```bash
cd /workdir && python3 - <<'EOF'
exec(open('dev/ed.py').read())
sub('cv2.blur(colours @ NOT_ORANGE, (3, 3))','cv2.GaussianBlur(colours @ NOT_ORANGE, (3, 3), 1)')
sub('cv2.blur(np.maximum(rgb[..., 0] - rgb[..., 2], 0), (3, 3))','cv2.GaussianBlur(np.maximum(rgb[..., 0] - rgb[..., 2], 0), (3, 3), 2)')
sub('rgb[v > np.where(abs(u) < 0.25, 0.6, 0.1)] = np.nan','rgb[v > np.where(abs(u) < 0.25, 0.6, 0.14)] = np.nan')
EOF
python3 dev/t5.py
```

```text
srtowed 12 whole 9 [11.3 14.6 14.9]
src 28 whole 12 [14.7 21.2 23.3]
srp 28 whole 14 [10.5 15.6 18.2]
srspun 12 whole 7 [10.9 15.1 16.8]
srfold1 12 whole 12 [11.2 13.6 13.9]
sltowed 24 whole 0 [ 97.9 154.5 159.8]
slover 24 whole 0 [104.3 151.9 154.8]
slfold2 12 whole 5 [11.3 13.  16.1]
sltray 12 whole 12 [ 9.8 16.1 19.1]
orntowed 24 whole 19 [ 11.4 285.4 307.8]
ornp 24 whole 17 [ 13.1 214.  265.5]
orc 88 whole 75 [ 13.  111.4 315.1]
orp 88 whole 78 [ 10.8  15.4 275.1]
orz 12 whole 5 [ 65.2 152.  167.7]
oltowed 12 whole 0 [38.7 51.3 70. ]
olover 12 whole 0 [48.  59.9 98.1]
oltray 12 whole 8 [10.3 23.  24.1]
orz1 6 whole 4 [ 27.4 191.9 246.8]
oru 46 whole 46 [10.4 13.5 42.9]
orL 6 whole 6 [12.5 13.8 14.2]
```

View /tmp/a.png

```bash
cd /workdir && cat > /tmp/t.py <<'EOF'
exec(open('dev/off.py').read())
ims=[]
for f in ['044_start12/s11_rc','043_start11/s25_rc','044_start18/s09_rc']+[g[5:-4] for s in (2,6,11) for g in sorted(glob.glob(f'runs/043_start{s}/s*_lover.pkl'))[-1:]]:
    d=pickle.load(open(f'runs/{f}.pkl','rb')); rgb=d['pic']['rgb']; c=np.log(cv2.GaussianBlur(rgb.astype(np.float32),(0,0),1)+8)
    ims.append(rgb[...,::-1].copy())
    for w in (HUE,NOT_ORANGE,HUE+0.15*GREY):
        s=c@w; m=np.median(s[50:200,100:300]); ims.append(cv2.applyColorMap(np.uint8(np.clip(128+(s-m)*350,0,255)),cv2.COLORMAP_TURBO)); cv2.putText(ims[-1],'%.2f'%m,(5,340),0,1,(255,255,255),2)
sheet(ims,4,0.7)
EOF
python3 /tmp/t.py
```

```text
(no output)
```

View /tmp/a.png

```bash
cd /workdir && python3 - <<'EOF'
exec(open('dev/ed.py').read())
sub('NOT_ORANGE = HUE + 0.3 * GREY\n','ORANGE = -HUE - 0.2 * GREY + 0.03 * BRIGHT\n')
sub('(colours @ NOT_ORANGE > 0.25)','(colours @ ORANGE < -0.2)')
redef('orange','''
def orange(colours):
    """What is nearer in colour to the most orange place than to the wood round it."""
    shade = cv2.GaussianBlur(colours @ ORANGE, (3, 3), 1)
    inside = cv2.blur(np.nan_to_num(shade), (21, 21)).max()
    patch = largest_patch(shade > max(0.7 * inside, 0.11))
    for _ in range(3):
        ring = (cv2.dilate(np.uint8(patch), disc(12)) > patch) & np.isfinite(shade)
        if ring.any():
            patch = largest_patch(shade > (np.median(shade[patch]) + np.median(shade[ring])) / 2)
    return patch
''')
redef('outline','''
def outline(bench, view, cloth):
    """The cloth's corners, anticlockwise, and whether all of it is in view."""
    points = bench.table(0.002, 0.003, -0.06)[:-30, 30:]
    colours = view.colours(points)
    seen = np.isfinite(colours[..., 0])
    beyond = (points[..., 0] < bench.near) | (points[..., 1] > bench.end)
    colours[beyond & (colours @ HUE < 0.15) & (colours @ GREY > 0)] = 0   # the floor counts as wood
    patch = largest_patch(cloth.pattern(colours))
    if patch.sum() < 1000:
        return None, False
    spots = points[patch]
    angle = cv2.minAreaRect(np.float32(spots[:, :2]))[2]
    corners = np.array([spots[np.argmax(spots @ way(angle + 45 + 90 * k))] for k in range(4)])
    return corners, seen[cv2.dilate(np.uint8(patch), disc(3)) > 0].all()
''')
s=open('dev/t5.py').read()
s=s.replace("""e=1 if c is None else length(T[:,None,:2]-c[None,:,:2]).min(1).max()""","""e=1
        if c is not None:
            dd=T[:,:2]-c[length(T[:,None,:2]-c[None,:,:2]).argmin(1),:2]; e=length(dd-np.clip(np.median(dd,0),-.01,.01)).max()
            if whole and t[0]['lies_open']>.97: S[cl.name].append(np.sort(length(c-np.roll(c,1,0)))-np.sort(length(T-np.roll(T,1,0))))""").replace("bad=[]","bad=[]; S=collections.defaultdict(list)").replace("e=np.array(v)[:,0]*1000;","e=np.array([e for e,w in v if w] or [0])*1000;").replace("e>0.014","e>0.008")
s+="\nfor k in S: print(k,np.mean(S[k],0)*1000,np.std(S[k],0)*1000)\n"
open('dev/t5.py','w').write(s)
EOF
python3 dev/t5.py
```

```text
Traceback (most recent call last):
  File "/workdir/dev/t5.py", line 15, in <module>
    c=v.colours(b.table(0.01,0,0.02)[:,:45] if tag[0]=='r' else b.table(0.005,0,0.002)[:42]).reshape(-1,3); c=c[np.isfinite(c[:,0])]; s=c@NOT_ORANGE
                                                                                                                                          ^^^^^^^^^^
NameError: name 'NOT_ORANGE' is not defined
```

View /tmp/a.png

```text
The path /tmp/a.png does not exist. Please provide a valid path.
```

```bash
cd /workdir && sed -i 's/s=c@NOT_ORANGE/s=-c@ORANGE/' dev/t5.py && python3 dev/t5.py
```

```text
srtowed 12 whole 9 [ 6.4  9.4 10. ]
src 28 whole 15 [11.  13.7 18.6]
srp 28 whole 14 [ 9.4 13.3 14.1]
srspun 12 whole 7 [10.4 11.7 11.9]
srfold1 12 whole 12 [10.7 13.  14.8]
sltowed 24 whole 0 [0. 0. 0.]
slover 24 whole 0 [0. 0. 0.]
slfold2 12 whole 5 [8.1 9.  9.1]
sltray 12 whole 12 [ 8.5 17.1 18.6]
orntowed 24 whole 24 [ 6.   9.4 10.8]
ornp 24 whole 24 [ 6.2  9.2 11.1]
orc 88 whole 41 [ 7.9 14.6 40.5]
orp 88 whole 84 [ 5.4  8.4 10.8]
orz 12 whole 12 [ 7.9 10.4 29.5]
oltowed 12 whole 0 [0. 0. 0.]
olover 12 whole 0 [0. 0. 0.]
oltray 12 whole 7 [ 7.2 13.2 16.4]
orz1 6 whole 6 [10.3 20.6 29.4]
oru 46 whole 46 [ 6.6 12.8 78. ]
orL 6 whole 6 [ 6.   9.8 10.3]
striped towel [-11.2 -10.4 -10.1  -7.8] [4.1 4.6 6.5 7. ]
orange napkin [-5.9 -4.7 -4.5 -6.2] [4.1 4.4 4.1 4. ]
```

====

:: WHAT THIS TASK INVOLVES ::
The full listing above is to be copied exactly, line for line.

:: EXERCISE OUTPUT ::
```bash
cd /workdir && python3 - <<'EOF'
exec(open('dev/ed.py').read())
sub('cv2.blur(colours @ NOT_ORANGE, (3, 3))','cv2.GaussianBlur(colours @ NOT_ORANGE, (3, 3), 1)')
sub('cv2.blur(np.maximum(rgb[..., 0] - rgb[..., 2], 0), (3, 3))','cv2.GaussianBlur(np.maximum(rgb[..., 0] - rgb[..., 2], 0), (3, 3), 2)')
sub('rgb[v > np.where(abs(u) < 0.25, 0.6, 0.1)] = np.nan','rgb[v > np.where(abs(u) < 0.25, 0.6, 0.14)] = np.nan')
EOF
python3 dev/t5.py
```

```text
srtowed 12 whole 9 [11.3 14.6 14.9]
src 28 whole 12 [14.7 21.2 23.3]
srp 28 whole 14 [10.5 15.6 18.2]
srspun 12 whole 7 [10.9 15.1 16.8]
srfold1 12 whole 12 [11.2 13.6 13.9]
sltowed 24 whole 0 [ 97.9 154.5 159.8]
slover 24 whole 0 [104.3 151.9 154.8]
slfold2 12 whole 5 [11.3 13.  16.1]
sltray 12 whole 12 [ 9.8 16.1 19.1]
orntowed 24 whole 19 [ 11.4 285.4 307.8]
ornp 24 whole 17 [ 13.1 214.  265.5]
orc 88 whole 75 [ 13.  111.4 315.1]
orp 88 whole 78 [ 10.8  15.4 275.1]
orz 12 whole 5 [ 65.2 152.  167.7]
oltowed 12 whole 0 [38.7 51.3 70. ]
olover 12 whole 0 [48.  59.9 98.1]
oltray 12 whole 8 [10.3 23.  24.1]
orz1 6 whole 4 [ 27.4 191.9 246.8]
oru 46 whole 46 [10.4 13.5 42.9]
orL 6 whole 6 [12.5 13.8 14.2]
```

View /tmp/a.png

```bash
cd /workdir && cat > /tmp/t.py <<'EOF'
exec(open('dev/off.py').read())
ims=[]
for f in ['044_start12/s11_rc','043_start11/s25_rc','044_start18/s09_rc']+[g[5:-4] for s in (2,6,11) for g in sorted(glob.glob(f'runs/043_start{s}/s*_lover.pkl'))[-1:]]:
    d=pickle.load(open(f'runs/{f}.pkl','rb')); rgb=d['pic']['rgb']; c=np.log(cv2.GaussianBlur(rgb.astype(np.float32),(0,0),1)+8)
    ims.append(rgb[...,::-1].copy())
    for w in (HUE,NOT_ORANGE,HUE+0.15*GREY):
        s=c@w; m=np.median(s[50:200,100:300]); ims.append(cv2.applyColorMap(np.uint8(np.clip(128+(s-m)*350,0,255)),cv2.COLORMAP_TURBO)); cv2.putText(ims[-1],'%.2f'%m,(5,340),0,1,(255,255,255),2)
sheet(ims,4,0.7)
EOF
python3 /tmp/t.py
```

```text
(no output)
```

View /tmp/a.png

```bash
cd /workdir && python3 - <<'EOF'
exec(open('dev/ed.py').read())
sub('NOT_ORANGE = HUE + 0.3 * GREY\n','ORANGE = -HUE - 0.2 * GREY + 0.03 * BRIGHT\n')
sub('(colours @ NOT_ORANGE > 0.25)','(colours @ ORANGE < -0.2)')
redef('orange','''
def orange(colours):
    """What is nearer in colour to the most orange place than to the wood round it."""
    shade = cv2.GaussianBlur(colours @ ORANGE, (3, 3), 1)
    inside = cv2.blur(np.nan_to_num(shade), (21, 21)).max()
    patch = largest_patch(shade > max(0.7 * inside, 0.11))
    for _ in range(3):
        ring = (cv2.dilate(np.uint8(patch), disc(12)) > patch) & np.isfinite(shade)
        if ring.any():
            patch = largest_patch(shade > (np.median(shade[patch]) + np.median(shade[ring])) / 2)
    return patch
''')
redef('outline','''
def outline(bench, view, cloth):
    """The cloth's corners, anticlockwise, and whether all of it is in view."""
    points = bench.table(0.002, 0.003, -0.06)[:-30, 30:]
    colours = view.colours(points)
    seen = np.isfinite(colours[..., 0])
    beyond = (points[..., 0] < bench.near) | (points[..., 1] > bench.end)
    colours[beyond & (colours @ HUE < 0.15) & (colours @ GREY > 0)] = 0   # the floor counts as wood
    patch = largest_patch(cloth.pattern(colours))
    if patch.sum() < 1000:
        return None, False
    spots = points[patch]
    angle = cv2.minAreaRect(np.float32(spots[:, :2]))[2]
    corners = np.array([spots[np.argmax(spots @ way(angle + 45 + 90 * k))] for k in range(4)])
    return corners, seen[cv2.dilate(np.uint8(patch), disc(3)) > 0].all()
''')
s=open('dev/t5.py').read()
s=s.replace("""e=1 if c is None else length(T[:,None,:2]-c[None,:,:2]).min(1).max()""","""e=1
        if c is not None:
            dd=T[:,:2]-c[length(T[:,None,:2]-c[None,:,:2]).argmin(1),:2]; e=length(dd-np.clip(np.median(dd,0),-.01,.01)).max()
            if whole and t[0]['lies_open']>.97: S[cl.name].append(np.sort(length(c-np.roll(c,1,0)))-np.sort(length(T-np.roll(T,1,0))))""").replace("bad=[]","bad=[]; S=collections.defaultdict(list)").replace("e=np.array(v)[:,0]*1000;","e=np.array([e for e,w in v if w] or [0])*1000;").replace("e>0.014","e>0.008")
s+="\nfor k in S: print(k,np.mean(S[k],0)*1000,np.std(S[k],0)*1000)\n"
open('dev/t5.py','w').write(s)
EOF
python3 dev/t5.py
```

```text
Traceback (most recent call last):
  File "/workdir/dev/t5.py", line 15, in <module>
    c=v.colours(b.table(0.01,0,0.02)[:,:45] if tag[0]=='r' else b.table(0.005,0,0.002)[:42]).reshape(-1,3); c=c[np.isfinite(c[:,0])]; s=c@NOT_ORANGE
                                                                                                                                          ^^^^^^^^^^
NameError: name 'NOT_ORANGE' is not defined
```

View /tmp/a.png

```text
The path /tmp/a.png does not exist. Please provide a valid path.
```

```bash
cd /workdir && sed -i 's/s=c@NOT_ORANGE/s=-c@ORANGE/' dev/t5.py && python3 dev/t5.py
```

```text
srtowed 12 whole 9 [ 6.4  9.4 10. ]
src 28 whole 15 [11.  13.7 18.6]
srp 28 whole 14 [ 9.4 13.3 14.1]
srspun 12 whole 7 [10.4 11.7 11.9]
srfold1 12 whole 12 [10.7 13.  14.8]
sltowed 24 whole 0 [0. 0. 0.]
slover 24 whole 0 [0. 0. 0.]
slfold2 12 whole 5 [8.1 9.  9.1]
sltray 12 whole 12 [ 8.5 17.1 18.6]
orntowed 24 whole 24 [ 6.   9.4 10.8]
ornp 24 whole 24 [ 6.2  9.2 11.1]
orc 88 whole 41 [ 7.9 14.6 40.5]
orp 88 whole 84 [ 5.4  8.4 10.8]
orz 12 whole 12 [ 7.9 10.4 29.5]
oltowed 12 whole 0 [0. 0. 0.]
olover 12 whole 0 [0. 0. 0.]
oltray 12 whole 7 [ 7.2 13.2 16.4]
orz1 6 whole 6 [10.3 20.6 29.4]
oru 46 whole 46 [ 6.6 12.8 78. ]
orL 6 whole 6 [ 6.   9.8 10.3]
striped towel [-11.2 -10.4 -10.1  -7.8] [4.1 4.6 6.5 7. ]
orange napkin [-5.9 -4.7 -4.5 -6.2] [4.1 4.4 4.1 4. ]
```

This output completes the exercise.